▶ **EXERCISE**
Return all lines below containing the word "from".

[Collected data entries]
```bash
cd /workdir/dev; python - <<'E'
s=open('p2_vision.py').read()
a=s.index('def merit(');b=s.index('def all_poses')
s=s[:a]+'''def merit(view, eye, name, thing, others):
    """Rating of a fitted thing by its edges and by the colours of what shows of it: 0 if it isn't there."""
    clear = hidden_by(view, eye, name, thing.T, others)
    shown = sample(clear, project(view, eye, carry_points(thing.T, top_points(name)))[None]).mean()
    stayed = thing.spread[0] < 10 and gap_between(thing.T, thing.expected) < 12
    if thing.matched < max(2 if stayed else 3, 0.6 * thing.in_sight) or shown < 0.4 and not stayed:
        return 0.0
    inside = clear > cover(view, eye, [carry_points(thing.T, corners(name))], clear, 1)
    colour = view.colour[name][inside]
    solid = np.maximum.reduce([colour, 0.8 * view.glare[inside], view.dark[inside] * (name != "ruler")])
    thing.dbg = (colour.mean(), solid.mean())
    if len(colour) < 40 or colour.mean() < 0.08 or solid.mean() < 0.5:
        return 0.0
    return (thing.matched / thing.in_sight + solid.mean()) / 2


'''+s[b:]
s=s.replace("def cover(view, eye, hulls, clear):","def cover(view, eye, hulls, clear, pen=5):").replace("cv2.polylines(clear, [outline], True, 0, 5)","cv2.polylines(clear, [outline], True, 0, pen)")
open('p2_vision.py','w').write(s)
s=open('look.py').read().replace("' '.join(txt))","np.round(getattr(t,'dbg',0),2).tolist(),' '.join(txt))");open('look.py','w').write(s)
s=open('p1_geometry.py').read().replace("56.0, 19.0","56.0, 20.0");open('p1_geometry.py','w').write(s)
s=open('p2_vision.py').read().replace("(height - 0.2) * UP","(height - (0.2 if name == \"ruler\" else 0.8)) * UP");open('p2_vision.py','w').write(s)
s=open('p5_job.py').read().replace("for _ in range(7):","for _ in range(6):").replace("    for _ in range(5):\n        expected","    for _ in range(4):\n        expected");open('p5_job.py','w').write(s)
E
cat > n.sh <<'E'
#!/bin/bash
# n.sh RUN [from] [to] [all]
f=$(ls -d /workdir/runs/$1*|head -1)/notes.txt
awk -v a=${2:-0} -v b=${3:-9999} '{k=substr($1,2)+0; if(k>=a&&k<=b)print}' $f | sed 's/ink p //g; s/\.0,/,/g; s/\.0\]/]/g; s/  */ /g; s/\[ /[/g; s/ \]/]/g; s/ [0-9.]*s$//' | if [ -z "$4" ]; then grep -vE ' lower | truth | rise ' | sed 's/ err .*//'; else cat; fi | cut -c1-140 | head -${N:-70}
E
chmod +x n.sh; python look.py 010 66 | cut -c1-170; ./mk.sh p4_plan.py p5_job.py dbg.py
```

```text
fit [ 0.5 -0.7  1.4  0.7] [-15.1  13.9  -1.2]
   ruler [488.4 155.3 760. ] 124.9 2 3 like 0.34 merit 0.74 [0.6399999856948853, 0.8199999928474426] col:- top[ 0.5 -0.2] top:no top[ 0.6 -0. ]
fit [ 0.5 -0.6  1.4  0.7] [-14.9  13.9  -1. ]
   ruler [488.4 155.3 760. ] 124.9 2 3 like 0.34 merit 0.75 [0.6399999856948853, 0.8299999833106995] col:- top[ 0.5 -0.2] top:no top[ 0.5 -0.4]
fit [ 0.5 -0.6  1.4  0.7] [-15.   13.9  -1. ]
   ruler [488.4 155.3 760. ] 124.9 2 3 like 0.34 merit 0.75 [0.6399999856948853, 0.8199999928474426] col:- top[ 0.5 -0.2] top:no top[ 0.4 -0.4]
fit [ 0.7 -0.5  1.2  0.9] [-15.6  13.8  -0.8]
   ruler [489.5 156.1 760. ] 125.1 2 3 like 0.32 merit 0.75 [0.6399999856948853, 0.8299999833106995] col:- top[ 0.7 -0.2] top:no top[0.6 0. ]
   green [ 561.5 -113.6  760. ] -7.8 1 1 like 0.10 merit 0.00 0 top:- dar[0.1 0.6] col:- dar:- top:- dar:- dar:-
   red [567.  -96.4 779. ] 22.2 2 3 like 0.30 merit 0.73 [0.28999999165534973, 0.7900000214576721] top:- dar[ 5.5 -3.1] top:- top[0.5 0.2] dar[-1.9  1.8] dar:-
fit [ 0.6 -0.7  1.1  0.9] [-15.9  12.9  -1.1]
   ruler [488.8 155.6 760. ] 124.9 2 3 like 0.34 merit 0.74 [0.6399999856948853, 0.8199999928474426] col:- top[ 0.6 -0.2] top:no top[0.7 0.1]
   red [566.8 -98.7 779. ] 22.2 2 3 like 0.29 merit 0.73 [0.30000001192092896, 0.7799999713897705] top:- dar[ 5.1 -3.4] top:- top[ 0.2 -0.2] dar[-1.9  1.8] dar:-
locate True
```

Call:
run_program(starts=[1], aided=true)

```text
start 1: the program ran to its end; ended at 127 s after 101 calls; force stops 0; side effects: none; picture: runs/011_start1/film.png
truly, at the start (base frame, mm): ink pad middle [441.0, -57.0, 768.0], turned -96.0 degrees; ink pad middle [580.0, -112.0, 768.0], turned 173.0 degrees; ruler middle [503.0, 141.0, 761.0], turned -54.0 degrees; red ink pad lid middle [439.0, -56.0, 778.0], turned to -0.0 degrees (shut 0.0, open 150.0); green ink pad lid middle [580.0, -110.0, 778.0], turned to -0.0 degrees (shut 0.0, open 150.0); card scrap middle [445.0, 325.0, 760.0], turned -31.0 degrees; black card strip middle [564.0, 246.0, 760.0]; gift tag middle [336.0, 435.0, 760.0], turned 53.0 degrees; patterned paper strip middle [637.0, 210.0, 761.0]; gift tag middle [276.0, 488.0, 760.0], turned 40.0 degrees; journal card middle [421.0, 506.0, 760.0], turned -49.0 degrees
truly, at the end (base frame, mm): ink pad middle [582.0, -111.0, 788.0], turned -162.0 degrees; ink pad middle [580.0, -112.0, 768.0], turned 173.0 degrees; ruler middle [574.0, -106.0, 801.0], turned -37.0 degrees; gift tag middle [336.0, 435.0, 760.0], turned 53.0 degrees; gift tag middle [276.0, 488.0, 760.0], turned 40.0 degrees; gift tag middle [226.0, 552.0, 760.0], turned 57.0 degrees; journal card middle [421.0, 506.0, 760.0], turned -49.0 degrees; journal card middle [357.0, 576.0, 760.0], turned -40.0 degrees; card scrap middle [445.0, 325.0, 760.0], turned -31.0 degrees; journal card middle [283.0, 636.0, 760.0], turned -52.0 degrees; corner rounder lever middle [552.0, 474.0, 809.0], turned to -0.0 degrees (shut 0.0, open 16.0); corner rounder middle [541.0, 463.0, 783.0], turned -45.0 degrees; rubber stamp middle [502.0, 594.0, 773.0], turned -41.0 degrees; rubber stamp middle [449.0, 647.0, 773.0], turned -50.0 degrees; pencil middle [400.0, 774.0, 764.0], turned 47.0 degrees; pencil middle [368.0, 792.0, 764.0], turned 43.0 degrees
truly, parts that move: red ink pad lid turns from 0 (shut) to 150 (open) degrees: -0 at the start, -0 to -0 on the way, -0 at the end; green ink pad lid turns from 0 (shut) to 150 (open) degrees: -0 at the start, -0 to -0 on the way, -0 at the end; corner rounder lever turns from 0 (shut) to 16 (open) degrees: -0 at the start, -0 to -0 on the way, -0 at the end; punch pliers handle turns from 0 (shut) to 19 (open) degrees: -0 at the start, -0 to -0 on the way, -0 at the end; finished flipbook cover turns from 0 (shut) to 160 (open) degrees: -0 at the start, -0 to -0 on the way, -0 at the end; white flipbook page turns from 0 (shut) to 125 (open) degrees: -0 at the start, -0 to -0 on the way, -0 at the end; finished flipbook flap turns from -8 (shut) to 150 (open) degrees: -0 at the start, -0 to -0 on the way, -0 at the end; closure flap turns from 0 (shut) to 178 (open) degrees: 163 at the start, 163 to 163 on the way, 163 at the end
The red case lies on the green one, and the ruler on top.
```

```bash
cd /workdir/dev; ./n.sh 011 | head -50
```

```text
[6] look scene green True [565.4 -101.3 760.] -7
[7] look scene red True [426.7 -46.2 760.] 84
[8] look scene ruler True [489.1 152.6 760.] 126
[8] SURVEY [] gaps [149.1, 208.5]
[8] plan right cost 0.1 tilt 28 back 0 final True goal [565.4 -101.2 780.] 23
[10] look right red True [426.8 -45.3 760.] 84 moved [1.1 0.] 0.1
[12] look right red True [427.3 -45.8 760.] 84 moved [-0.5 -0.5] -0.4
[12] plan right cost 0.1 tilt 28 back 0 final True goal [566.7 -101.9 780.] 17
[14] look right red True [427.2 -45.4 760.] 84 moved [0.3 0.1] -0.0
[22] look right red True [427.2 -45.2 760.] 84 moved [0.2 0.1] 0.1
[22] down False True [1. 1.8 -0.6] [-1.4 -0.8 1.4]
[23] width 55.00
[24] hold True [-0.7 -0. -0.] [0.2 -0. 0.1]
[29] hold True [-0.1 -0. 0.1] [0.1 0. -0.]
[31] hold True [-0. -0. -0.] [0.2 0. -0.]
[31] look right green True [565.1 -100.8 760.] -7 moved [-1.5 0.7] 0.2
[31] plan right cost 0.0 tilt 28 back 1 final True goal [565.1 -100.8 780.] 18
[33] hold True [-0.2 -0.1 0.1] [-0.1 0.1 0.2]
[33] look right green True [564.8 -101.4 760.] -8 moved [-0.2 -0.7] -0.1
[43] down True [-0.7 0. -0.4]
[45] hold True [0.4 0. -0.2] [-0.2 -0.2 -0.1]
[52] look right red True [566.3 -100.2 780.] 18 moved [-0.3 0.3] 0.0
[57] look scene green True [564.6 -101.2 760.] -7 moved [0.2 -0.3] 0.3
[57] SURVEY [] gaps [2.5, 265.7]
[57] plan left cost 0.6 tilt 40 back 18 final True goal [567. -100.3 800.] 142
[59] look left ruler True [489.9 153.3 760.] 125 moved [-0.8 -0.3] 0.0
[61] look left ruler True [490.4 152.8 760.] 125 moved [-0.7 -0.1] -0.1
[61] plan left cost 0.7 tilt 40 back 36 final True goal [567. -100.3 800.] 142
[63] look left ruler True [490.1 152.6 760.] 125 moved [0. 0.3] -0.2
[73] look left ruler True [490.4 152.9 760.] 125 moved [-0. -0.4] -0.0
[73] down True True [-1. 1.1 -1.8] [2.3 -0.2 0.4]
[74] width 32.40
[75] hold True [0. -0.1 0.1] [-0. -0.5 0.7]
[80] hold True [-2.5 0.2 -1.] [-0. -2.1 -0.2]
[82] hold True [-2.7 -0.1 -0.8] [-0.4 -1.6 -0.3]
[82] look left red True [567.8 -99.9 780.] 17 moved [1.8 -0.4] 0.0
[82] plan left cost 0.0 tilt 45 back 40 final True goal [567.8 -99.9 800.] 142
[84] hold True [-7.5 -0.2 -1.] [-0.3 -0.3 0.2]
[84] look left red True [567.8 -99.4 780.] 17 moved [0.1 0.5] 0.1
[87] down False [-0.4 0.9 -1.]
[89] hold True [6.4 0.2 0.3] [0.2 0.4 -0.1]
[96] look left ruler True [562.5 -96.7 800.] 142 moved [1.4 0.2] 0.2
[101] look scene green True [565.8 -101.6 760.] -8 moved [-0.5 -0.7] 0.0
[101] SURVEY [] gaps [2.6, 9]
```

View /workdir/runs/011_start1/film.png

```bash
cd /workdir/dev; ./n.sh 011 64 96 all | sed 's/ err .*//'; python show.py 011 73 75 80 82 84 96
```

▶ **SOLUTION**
# n.sh RUN [from] [to] [all]
truly, parts that move: red ink pad lid turns from 0 (shut) to 150 (open) degrees: -0 at the start, -0 to -0 on the way, -0 at the end; green ink pad lid turns from 0 (shut) to 150 (open) degrees: -0 at the start, -0 to -0 on the way, -0 at the end; corner rounder lever turns from 0 (shut) to 16 (open) degrees: -0 at the start, -0 to -0 on the way, -0 at the end; punch pliers handle turns from 0 (shut) to 19 (open) degrees: -0 at the start, -0 to -0 on the way, -0 at the end; finished flipbook cover turns from 0 (shut) to 160 (open) degrees: -0 at the start, -0 to -0 on the way, -0 at the end; white flipbook page turns from 0 (shut) to 125 (open) degrees: -0 at the start, -0 to -0 on the way, -0 at the end; finished flipbook flap turns from -8 (shut) to 150 (open) degrees: -0 at the start, -0 to -0 on the way, -0 at the end; closure flap turns from 0 (shut) to 178 (open) degrees: 163 at the start, 163 to 163 on the way, 163 at the end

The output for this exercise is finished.